‘Big Data’, ‘Non SQL DBMS’ and the ‘Internet of things’ are all terms we have heard of in recent times, but what do they actually mean? The ‘internet of things’ is nothing but the future of the internet where each and every device that a person uses, from the air conditioner in your bedroom to the water heater in your bathroom, will be online and remotely accessible. So what does this have to do with ‘big data’? Well, data is what makes the internet of today function. Social Networking sites work because they have data about over billion people stores on their databases, travel sites work because they contain data about different airlines and their flights etc. This data is constantly being updated and maintained. Now that the internet is undergoing changes and expanding its reach, the traditional methods of storing and updating databases have become cumbersome and inefficient. This is because there is a lot more data to be handled on the internet right now and also because the kind of data being stored is also changing.

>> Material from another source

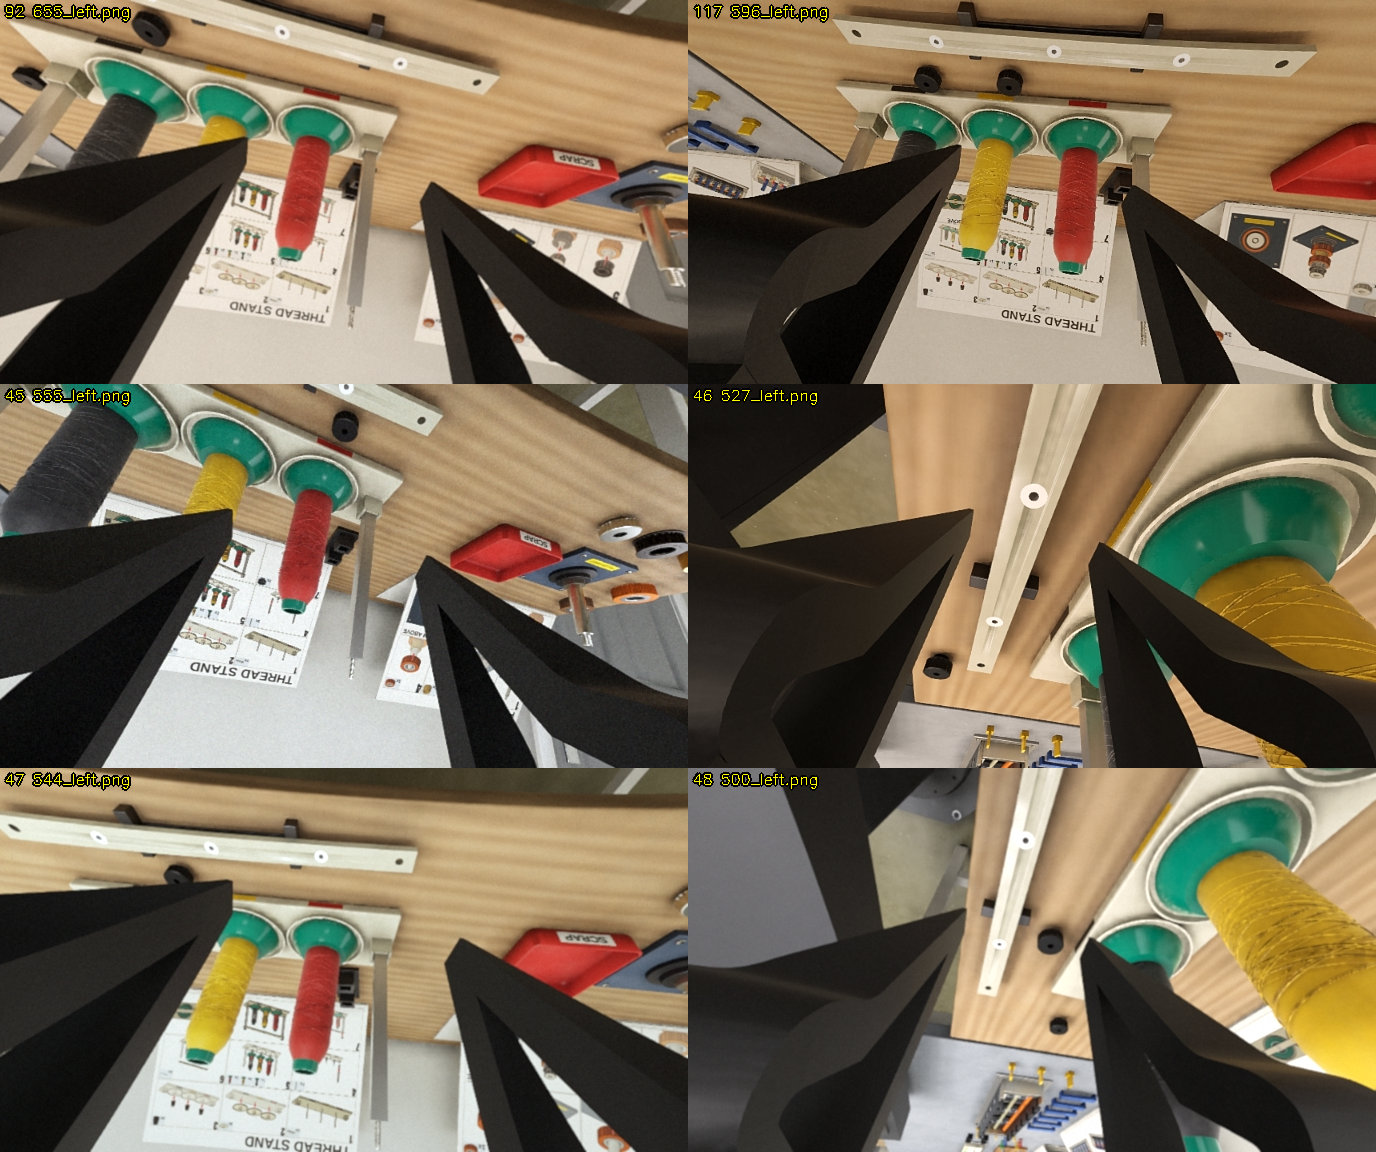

Up until now the databases being used were SQL (Structured Query Language) based systems. This type of data structure has been in use since the 1970s. It is a simple tabular data structure, similar to a Microsoft Excel sheet, where you have different items being represented by each row while every column represents a particular type of information. This structure is simple and therefore easy to manage as long as you have simple data. It becomes difficult to manage when you have ever changing types of data that requires you to continuously change the fields (or columns) of your database. In order to solve this and other problems related to SQL databases; there have been developed, a number of new DBMS (Data Base Management Systems). Let’s take a look at some of them:
Document Databases – In this form of DBMS, data is stored in collections of different documents. The documents are formatted differently and there are links between the different documents.
Key Value Store – A very simple and old method of data storage. This method stores pairs of keys and accompanying data. Its simplicity makes it unsuitable for complex operations but its strength is in its high speed performance.
Graph Databases – A complex database suitable for changing, dynamic data. This system uses graphical structures to store data. It contains ‘nodes’ that contain data about different items in the form of ‘properties’ and all of these nodes are connected via ‘edges’ that are lines connecting all nodes in the database.
Columnar Databases – This is a system specifically designed to handle large amounts of data. It is somewhat related to traditional SQL. Instead of each row storing data pertaining to different fields/columns, the columns contain rows of data. This way there is no need to predetermine the number of columns needed before designing the database. Columns can always be added to accommodate more and different kinds of data.